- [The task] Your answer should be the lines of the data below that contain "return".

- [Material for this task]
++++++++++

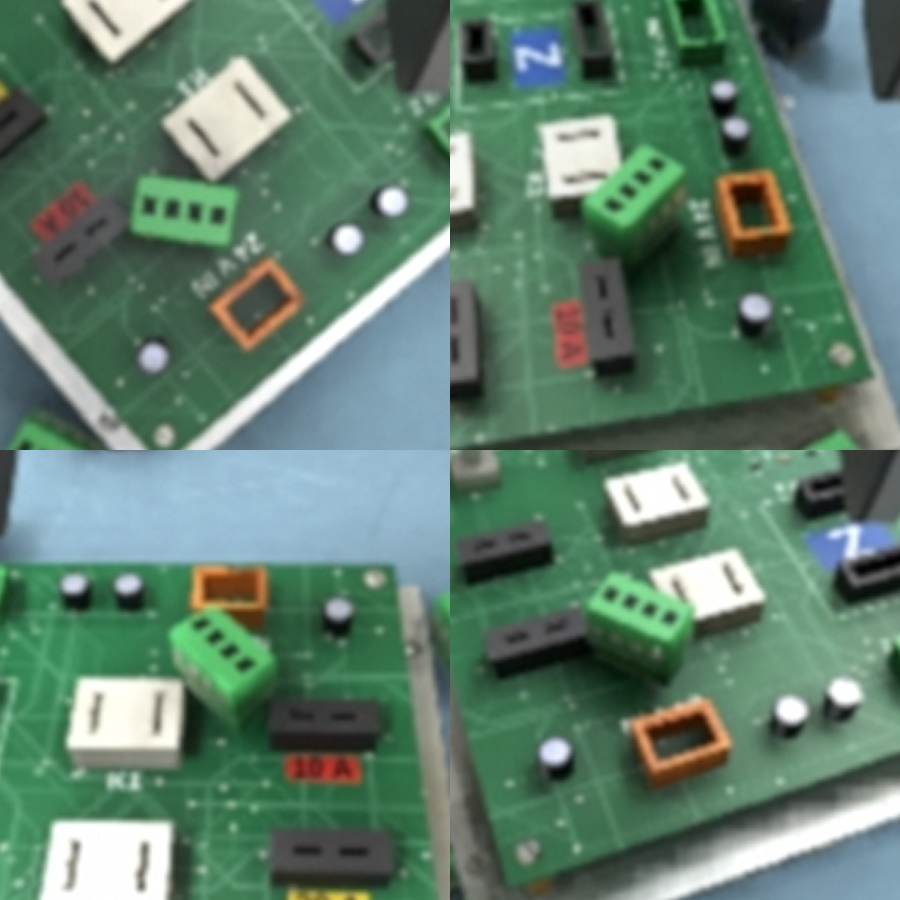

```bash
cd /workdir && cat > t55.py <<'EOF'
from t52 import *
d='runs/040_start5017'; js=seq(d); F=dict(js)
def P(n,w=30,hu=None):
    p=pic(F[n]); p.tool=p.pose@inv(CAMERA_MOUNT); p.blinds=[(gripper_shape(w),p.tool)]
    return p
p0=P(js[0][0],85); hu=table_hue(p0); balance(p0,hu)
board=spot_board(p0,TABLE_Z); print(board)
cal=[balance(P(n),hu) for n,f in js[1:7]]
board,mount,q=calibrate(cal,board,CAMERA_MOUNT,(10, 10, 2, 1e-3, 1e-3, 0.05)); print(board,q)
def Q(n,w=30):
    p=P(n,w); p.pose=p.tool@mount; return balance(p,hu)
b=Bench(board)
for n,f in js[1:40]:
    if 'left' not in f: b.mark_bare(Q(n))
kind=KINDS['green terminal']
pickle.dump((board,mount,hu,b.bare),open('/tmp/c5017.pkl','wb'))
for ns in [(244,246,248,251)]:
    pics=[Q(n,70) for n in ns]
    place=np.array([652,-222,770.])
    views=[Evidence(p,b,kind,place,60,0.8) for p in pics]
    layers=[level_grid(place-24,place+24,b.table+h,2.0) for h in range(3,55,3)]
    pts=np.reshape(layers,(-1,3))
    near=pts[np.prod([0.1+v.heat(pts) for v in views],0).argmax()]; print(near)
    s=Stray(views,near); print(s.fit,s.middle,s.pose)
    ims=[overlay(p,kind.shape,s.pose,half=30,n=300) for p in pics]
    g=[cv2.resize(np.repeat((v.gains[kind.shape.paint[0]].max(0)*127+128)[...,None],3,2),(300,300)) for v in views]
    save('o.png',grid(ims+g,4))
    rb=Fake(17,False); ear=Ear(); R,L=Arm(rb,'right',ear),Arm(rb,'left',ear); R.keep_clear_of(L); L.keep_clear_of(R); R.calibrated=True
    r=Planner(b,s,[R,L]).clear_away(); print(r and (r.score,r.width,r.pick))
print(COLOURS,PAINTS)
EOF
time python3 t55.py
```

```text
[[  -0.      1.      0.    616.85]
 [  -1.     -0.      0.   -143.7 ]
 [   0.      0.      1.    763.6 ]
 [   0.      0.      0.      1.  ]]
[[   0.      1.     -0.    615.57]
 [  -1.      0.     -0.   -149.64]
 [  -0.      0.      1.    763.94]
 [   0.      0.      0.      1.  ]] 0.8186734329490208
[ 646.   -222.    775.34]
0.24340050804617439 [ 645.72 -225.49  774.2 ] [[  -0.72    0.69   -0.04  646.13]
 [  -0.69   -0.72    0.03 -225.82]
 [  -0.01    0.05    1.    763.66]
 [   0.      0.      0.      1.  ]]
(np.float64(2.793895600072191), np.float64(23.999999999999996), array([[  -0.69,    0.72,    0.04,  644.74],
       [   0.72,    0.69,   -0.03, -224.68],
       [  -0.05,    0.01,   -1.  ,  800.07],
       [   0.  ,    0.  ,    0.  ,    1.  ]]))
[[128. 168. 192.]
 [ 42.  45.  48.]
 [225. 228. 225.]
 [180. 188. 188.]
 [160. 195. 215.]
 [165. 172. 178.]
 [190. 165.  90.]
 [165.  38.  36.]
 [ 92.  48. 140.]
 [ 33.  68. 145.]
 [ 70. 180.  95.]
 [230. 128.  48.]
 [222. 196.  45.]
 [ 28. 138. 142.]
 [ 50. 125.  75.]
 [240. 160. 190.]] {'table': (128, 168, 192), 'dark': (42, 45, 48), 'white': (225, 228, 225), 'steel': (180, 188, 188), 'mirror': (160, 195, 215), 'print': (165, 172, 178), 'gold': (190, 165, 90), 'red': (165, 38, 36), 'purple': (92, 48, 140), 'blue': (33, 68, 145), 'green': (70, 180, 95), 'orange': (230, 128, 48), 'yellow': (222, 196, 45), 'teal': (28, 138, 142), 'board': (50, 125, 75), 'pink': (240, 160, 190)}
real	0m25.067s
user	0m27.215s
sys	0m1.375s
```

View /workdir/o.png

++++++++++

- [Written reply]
    return p
    p=P(n,w); p.pose=p.tool@mount; return balance(p,hu)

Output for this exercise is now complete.